Капралов вежливо улыбнулся.

— Зачем вы организовали информационную кампанию?

— Какую кампанию? — не понял Жуковский.

— В прессе, про матрешек. По телевизору, в интернете…

Жуковский покачал головой.

— Знаете, Лука Романович, уверяю вас, что в первый раз об этом…

— Я не успел вам доложить, Алексей Павлович, — тихо сказал Штыков. — Кампания действительно имеет место быть. Мы только сейчас узнали, кто ею дирижирует. Судя по всему, у нас появились конкуренты. Серьезные люди.

— Говорите уже! — нетерпеливо потребовал Жуковский.

— Все нити ведут в министерство культуры. Видимо, им тоже понадобились матрешки.

14

Владимир Михайлович Тодасевич, министр культуры и тайный поэт (становиться поэтом явным с такой фамилией ему было неловко, и потому он для прикрытия пописывал прозу и считался писателем), улучив несколько послеобеденных минут и приказав ни с кем не соединять, с удивлением оглядывал свой жизненный путь. Занятие это доставляло ему известное удовольствие, поскольку  смотреть приходилось не столько назад, сколько вниз: он мысленно перебирал покоренные ступеньки, и от крутизны у него кружилась голова.  Созерцание панорамы чужих макушек, лысин и задранных кверху лиц с лихвой заменяло ему и фитнес, и медитацию, и даже стаканчик любимого виски. Удивление же его было вызвано удивительной относительностью времени.
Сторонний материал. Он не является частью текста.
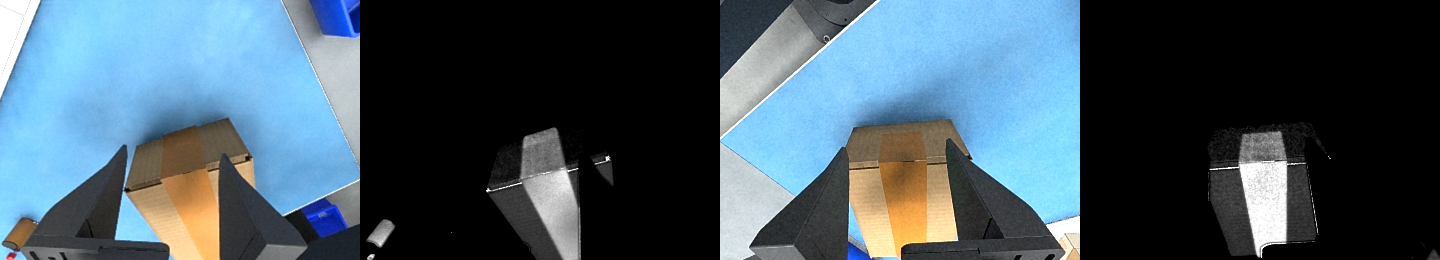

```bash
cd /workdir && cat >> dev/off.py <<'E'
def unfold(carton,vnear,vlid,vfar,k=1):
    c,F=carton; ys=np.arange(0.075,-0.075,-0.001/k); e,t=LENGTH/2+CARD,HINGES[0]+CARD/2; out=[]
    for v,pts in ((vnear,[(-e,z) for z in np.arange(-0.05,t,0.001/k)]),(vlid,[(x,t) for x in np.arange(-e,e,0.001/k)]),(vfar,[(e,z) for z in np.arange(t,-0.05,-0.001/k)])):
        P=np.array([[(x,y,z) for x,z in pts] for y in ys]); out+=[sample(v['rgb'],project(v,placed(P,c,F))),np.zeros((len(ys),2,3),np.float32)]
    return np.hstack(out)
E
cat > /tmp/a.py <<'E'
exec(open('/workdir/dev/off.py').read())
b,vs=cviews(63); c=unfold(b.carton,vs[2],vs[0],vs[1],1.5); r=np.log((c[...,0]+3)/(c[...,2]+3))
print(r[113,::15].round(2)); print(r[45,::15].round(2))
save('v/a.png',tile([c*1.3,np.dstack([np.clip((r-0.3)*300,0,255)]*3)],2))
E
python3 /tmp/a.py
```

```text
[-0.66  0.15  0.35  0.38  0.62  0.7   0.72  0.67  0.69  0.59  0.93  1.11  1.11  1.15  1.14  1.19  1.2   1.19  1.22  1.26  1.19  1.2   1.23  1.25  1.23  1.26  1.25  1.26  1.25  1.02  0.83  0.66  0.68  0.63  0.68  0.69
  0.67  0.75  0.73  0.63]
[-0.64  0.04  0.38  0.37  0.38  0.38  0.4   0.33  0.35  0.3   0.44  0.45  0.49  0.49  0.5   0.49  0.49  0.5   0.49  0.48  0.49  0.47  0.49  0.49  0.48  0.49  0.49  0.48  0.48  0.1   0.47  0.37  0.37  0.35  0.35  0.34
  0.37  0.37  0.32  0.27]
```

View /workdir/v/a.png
Нет, министр культуры размышлял не о физике, он вспоминал: казалось, еще недавно, каких-то тридцать лет назад они с сестрой развлекались — звонили в министерство торговли, спрашивали: «Это минторг?» и, получив утвердительное «да», добавляли: «А какого калибра есть мины?». Теперь же он сам в кабинете министра, пусть не торговли, но и ему ведь всего сорок лет.